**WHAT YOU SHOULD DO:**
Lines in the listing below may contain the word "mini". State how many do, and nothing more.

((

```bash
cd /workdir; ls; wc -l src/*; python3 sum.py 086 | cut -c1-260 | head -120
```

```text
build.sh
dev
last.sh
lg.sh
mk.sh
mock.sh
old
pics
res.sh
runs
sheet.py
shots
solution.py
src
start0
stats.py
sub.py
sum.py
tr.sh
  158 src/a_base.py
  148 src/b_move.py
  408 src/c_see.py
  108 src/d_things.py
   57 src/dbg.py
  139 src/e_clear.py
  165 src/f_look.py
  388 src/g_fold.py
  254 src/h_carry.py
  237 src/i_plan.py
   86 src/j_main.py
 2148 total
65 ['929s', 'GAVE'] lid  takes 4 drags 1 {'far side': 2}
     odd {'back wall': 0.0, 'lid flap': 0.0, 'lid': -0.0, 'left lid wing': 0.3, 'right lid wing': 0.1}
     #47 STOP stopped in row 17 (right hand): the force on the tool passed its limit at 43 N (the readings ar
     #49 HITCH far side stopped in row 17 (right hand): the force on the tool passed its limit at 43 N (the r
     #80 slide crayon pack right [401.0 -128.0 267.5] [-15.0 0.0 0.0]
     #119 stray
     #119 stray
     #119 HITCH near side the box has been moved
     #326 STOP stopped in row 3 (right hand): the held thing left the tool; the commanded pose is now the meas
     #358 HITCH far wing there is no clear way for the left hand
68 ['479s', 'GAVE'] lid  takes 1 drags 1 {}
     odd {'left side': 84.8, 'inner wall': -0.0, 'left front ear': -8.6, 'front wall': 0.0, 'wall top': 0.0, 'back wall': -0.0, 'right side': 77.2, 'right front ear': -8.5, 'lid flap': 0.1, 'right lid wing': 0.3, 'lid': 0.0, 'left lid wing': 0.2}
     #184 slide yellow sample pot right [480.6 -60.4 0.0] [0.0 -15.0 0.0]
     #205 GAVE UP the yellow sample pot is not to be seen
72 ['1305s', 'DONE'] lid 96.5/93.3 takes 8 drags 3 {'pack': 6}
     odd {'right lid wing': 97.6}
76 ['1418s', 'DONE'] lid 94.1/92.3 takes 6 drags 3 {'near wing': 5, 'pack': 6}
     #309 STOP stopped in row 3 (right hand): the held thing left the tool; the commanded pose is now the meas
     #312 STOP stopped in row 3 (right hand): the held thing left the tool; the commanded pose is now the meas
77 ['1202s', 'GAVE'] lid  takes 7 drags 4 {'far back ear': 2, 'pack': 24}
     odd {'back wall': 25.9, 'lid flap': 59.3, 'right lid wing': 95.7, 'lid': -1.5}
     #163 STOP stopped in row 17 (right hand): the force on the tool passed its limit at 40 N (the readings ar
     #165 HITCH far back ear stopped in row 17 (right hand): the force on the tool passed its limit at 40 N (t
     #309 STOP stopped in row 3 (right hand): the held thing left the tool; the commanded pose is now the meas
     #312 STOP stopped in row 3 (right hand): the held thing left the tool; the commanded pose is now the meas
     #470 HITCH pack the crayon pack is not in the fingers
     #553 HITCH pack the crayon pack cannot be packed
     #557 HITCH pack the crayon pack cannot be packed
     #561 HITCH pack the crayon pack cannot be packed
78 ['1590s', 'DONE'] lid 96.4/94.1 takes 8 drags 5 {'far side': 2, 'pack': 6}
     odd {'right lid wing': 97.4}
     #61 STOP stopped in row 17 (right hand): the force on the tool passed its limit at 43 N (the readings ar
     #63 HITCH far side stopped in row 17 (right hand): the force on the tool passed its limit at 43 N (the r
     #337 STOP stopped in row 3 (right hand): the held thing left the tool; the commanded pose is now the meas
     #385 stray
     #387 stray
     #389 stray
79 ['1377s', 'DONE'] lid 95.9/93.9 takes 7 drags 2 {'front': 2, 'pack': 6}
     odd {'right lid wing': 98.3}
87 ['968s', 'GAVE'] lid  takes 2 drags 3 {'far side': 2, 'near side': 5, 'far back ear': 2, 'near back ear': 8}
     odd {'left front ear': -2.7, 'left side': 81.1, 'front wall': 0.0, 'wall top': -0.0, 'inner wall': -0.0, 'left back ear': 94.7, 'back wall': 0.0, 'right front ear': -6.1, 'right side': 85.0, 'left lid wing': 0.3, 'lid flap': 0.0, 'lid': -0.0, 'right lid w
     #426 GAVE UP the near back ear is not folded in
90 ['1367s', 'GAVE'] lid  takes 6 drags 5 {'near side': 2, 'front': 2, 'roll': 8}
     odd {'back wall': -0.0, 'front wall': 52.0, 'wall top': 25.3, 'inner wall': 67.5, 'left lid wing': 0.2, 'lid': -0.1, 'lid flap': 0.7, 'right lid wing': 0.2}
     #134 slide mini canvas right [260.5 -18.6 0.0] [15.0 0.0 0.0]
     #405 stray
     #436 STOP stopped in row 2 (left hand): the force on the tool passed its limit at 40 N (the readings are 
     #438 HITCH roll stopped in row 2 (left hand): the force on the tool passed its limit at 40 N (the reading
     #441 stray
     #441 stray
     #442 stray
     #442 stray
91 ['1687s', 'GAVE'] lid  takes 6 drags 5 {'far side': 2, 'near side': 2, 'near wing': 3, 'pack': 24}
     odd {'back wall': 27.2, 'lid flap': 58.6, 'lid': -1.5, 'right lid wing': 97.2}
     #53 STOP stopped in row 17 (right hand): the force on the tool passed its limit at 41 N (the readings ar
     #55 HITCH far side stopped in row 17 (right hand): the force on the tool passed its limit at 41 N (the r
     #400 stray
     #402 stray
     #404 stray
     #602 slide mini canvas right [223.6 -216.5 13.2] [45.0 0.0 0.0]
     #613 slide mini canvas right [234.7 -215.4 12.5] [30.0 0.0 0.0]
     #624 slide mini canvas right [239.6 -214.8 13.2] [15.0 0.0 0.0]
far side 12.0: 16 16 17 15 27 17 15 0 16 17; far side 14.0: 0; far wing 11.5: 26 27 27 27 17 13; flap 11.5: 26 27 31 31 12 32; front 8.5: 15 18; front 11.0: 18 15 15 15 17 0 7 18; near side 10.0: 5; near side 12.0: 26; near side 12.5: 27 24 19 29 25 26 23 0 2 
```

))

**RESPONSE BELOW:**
4